第18章 第十七章酒后真言
来人正是陇右节度使崔嗣和其子崔焕之。加入随从一共来了十余人,将高易这不算狭小的庭院密密麻麻围住。
如此大张旗鼓,不知道的,还以为,是来抄家的。
崔焕之已换下长街纵马那一身,此刻着靛蓝刺绣蟒袍,衣襟袖口盘扣皆镶绣银丝祥云,腰束宽边锦带,上挂奇兽腰佩,鲜衣少年,意气风发,立于正中。
一旁跟着的,竟还有许久不露面的河东许氏,都督许天臣和独子许垚。河东许氏一脉是自前朝那场叛乱新起的世家大族,由李熙潮胞兄——已故荣王李熙塘提携起家,近几年已逐渐没落,与同为平叛功臣、风头正盛的陇右崔氏站在一起,略显局促。
“崔都督大驾光临,真令鄙府蓬荜生辉呀!”高易冲在最前面前去迎接,极尽谄媚之事。
李熙潮见此,双眸一暗,背转身继续应付围上来的众使。许天臣在人群中望见了尤为瞩目的李熙潮,忙拉着儿子前去行礼。李熙潮不动声色,浅浅抿了一口下人刚送上来的热茶;李炎逸面露狐疑,审视两人的眼神似乎在问:为何是与崔氏一道前来。
许天臣见气氛尴尬,顿悟后马上作出解释:
“路上恰巧遇到崔都督,便一道来了。”
气氛稍稍缓和下来,李熙潮又抿了一口茶,放下茶杯,不咸不淡地说道:
“下月彩礼便会自灵州出发依次送入你府上。你点一点,若还有需要,报给炎逸,他来操办。”
“谢小侯爷,小女能嫁入李家,是她八辈子修来的福气。还望小侯爷多多提携犬子,愿效犬马之劳。”许天臣拉着儿子再拜,言语之中尽是感激之意。
李炎逸的嘴角扬起一丝不易察觉的笑意,这个少年想到下月秋高气爽之时便要迎娶美娇娘,心中自是欣喜难耐。李熙潮则是面无表情,语气微凉:
“这门亲事,是长兄一早定下的。虽然他已故去多年,但如今炎逸已成人,不管你许家再如何,他的遗愿,我必当遵循。李许二家,自此同气连枝,你可不要干出什么事辱没两家门楣的好。”

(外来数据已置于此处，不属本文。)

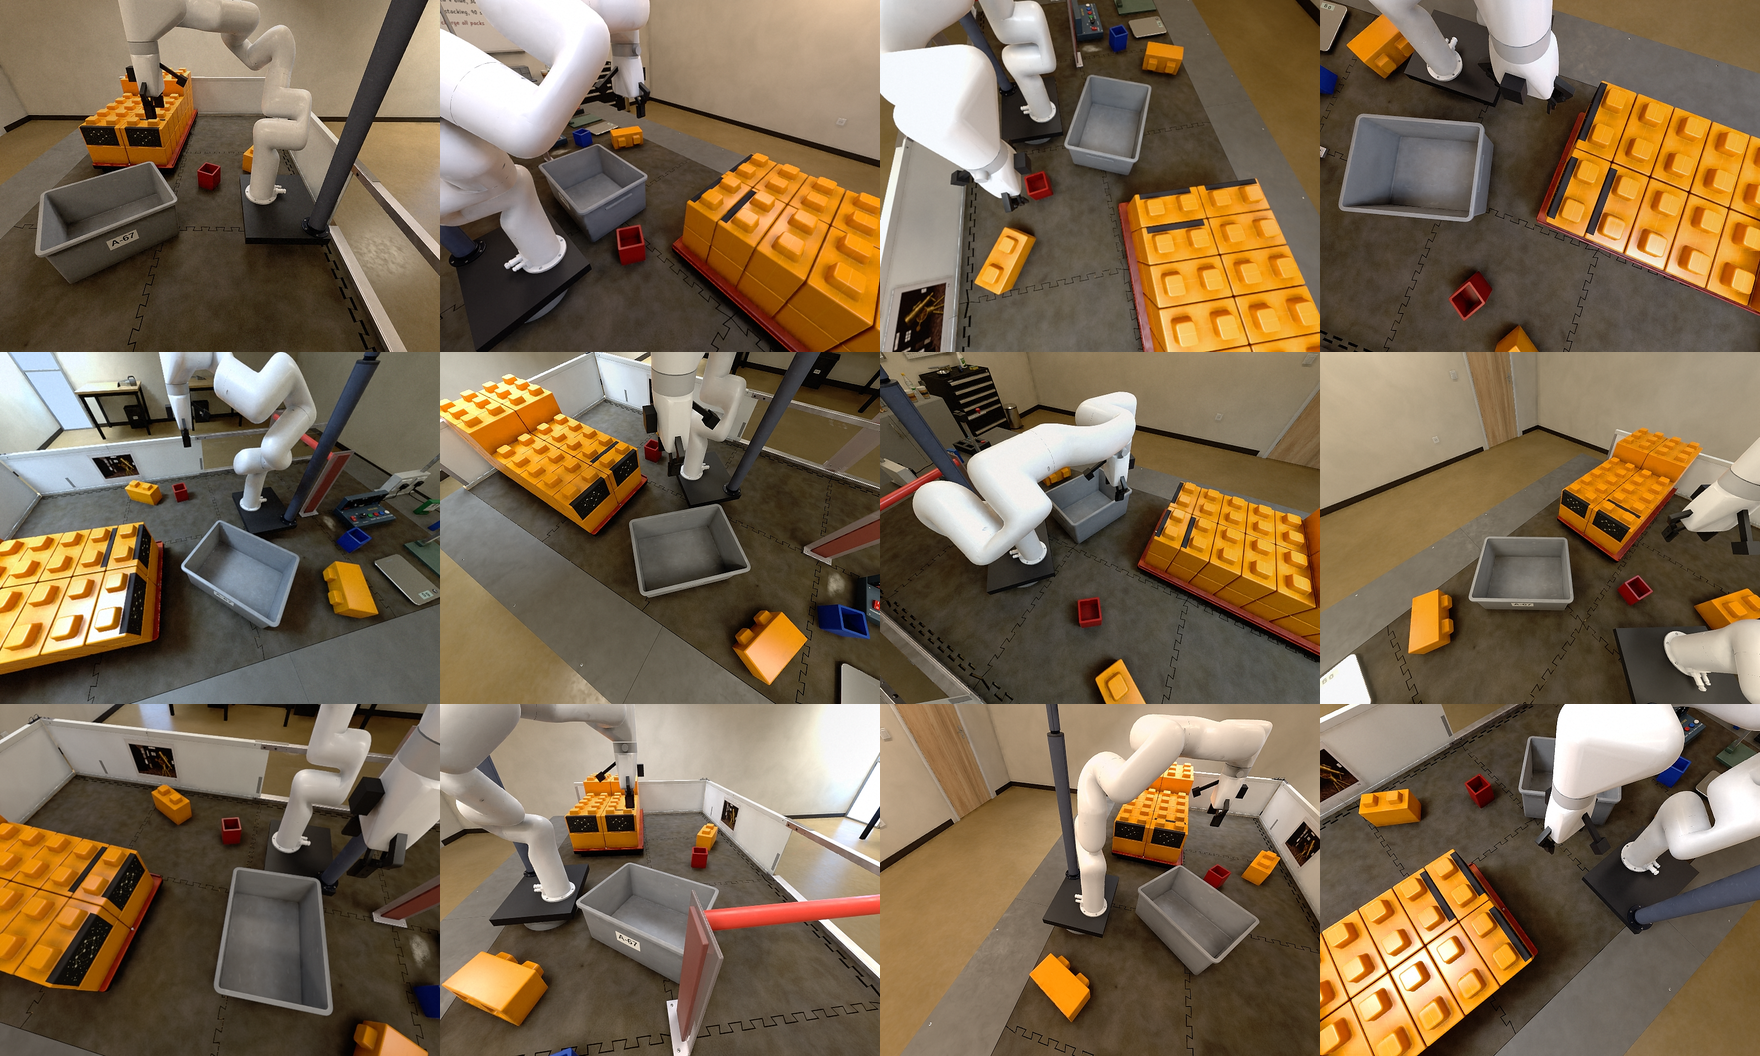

许天臣千恩万谢,少不了一番慷慨陈词以表忠心,言语逐渐听得李熙潮生烦。其人虽然一副小人作态,但可见其疼爱子女之心。据说其女临川郡主的名头也是他弃了河东第一大州岐州一年的贡税,进献给圣上才换来的。见女儿即将如愿高嫁,喜悦之色溢于言表。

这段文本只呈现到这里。